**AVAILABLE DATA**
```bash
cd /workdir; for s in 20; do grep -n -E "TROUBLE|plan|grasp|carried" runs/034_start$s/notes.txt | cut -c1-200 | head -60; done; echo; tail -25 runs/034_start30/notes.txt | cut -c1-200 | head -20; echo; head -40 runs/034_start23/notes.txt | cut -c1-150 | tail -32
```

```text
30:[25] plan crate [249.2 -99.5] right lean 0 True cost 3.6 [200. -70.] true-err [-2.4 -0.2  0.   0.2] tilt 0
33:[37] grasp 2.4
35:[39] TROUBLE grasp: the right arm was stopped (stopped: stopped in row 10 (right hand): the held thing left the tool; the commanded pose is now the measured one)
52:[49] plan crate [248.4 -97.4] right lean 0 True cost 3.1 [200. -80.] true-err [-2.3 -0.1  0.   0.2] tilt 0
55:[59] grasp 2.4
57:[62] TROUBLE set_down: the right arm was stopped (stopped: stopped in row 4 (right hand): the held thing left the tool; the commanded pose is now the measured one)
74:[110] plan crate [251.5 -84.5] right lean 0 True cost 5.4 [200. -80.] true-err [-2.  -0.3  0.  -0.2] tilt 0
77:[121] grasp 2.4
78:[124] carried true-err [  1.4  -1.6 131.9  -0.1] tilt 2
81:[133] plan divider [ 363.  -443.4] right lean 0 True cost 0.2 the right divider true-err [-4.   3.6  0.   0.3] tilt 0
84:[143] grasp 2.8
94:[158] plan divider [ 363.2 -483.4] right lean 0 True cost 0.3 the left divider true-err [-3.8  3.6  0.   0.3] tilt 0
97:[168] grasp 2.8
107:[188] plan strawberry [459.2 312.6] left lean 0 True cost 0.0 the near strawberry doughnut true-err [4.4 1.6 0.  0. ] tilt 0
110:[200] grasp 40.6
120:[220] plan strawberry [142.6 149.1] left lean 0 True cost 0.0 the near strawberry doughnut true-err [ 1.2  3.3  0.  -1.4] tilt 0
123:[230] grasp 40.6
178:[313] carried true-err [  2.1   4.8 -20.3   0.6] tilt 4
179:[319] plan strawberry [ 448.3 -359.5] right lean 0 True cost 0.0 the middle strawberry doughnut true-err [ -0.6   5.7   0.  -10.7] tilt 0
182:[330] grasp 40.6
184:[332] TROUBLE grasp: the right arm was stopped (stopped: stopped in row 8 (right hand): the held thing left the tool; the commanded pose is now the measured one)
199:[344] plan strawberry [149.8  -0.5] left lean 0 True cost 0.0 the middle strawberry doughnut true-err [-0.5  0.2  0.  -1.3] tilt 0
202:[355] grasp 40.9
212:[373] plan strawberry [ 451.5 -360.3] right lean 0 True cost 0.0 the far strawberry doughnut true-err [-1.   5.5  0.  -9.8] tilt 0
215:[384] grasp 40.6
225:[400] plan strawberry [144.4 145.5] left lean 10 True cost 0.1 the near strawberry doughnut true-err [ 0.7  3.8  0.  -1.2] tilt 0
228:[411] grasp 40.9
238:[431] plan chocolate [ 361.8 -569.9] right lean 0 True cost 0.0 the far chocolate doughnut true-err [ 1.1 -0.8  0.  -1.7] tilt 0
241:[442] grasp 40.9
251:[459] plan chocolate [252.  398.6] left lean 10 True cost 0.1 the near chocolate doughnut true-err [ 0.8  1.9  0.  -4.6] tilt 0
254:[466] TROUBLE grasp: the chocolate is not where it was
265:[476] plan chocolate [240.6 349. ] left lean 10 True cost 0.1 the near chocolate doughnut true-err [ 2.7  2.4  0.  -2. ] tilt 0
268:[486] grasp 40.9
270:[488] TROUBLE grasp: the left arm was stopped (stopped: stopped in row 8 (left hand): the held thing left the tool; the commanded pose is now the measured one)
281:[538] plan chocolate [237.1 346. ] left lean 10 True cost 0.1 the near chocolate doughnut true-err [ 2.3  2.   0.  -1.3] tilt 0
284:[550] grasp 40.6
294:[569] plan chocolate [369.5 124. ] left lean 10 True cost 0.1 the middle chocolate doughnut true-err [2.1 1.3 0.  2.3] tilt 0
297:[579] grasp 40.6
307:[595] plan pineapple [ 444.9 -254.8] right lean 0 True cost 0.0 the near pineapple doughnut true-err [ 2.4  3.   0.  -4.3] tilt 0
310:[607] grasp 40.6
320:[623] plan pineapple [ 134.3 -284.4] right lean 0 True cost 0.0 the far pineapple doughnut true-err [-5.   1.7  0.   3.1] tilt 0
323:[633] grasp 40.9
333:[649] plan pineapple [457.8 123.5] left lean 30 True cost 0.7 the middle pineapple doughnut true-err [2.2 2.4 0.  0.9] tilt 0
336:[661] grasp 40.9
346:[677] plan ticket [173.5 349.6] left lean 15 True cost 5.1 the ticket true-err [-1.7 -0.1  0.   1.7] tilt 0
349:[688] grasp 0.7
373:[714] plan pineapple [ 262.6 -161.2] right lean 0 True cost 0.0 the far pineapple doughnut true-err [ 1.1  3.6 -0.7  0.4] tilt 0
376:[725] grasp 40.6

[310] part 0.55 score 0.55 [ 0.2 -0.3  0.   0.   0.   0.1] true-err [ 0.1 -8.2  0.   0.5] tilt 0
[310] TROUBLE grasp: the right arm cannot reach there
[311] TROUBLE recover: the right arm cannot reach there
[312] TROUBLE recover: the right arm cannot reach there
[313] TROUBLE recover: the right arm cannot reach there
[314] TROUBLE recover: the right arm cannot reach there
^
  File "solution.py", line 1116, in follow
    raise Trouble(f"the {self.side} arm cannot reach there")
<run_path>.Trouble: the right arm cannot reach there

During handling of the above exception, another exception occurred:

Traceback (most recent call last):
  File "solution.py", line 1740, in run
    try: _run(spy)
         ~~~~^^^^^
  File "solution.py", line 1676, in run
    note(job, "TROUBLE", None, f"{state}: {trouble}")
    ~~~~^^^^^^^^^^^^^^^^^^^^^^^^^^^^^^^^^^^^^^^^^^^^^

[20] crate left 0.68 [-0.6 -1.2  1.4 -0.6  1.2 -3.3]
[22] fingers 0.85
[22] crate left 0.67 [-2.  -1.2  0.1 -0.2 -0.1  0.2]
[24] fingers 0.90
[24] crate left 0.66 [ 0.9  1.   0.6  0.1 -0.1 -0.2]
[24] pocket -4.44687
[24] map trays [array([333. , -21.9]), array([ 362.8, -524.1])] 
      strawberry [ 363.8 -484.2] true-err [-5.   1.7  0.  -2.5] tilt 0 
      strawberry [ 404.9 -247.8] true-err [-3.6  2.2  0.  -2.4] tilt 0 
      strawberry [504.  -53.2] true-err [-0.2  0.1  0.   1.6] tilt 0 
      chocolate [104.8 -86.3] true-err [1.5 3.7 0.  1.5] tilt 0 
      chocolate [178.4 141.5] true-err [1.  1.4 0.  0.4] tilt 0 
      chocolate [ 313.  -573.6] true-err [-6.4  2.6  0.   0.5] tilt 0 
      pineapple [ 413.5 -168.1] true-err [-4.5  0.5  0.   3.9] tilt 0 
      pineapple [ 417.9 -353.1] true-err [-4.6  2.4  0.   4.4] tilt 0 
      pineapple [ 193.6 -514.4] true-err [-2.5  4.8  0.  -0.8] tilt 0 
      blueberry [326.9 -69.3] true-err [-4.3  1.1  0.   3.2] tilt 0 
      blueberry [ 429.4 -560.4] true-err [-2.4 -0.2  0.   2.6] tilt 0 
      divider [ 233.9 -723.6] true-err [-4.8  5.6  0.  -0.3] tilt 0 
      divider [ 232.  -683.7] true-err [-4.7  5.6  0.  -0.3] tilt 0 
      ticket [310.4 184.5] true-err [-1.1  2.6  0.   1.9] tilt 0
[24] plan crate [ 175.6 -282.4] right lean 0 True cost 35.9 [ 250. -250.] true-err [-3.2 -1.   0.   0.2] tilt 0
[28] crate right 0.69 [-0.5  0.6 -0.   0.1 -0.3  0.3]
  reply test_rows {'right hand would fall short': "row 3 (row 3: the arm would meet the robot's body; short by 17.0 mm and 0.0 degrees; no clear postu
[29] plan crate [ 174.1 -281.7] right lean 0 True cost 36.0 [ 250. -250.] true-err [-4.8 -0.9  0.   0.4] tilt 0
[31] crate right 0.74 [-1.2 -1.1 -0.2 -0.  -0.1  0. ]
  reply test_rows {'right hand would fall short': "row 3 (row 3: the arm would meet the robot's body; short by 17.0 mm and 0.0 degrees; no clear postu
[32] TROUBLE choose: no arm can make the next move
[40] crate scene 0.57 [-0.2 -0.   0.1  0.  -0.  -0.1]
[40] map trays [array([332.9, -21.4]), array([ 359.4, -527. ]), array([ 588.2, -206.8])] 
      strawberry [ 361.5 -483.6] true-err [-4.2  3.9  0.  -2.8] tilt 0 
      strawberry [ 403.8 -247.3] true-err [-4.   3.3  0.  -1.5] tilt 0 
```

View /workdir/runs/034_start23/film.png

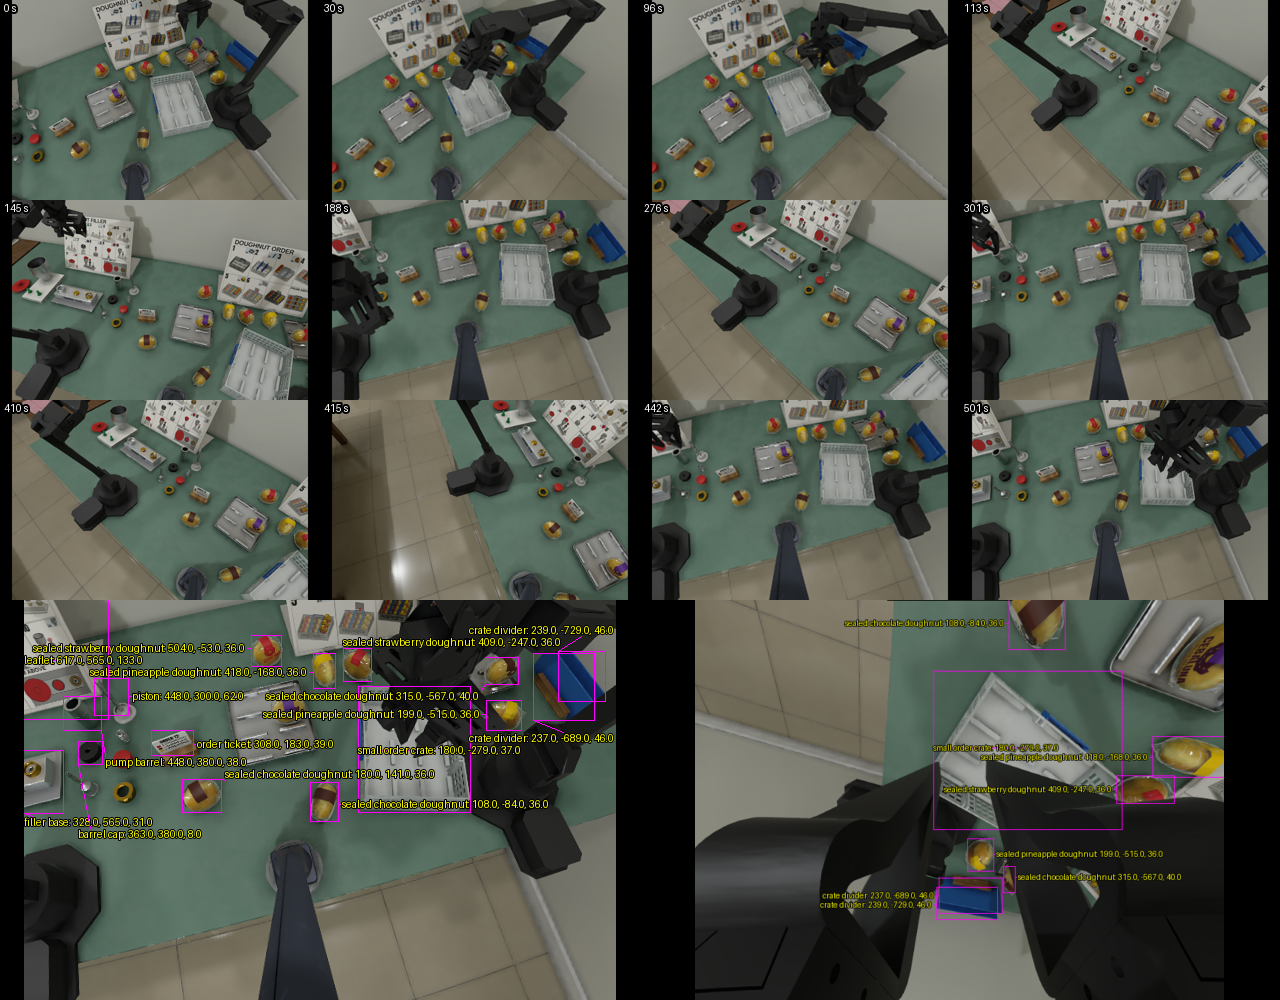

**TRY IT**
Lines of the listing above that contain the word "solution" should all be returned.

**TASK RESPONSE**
  File "solution.py", line 1116, in follow
  File "solution.py", line 1740, in run
  File "solution.py", line 1676, in run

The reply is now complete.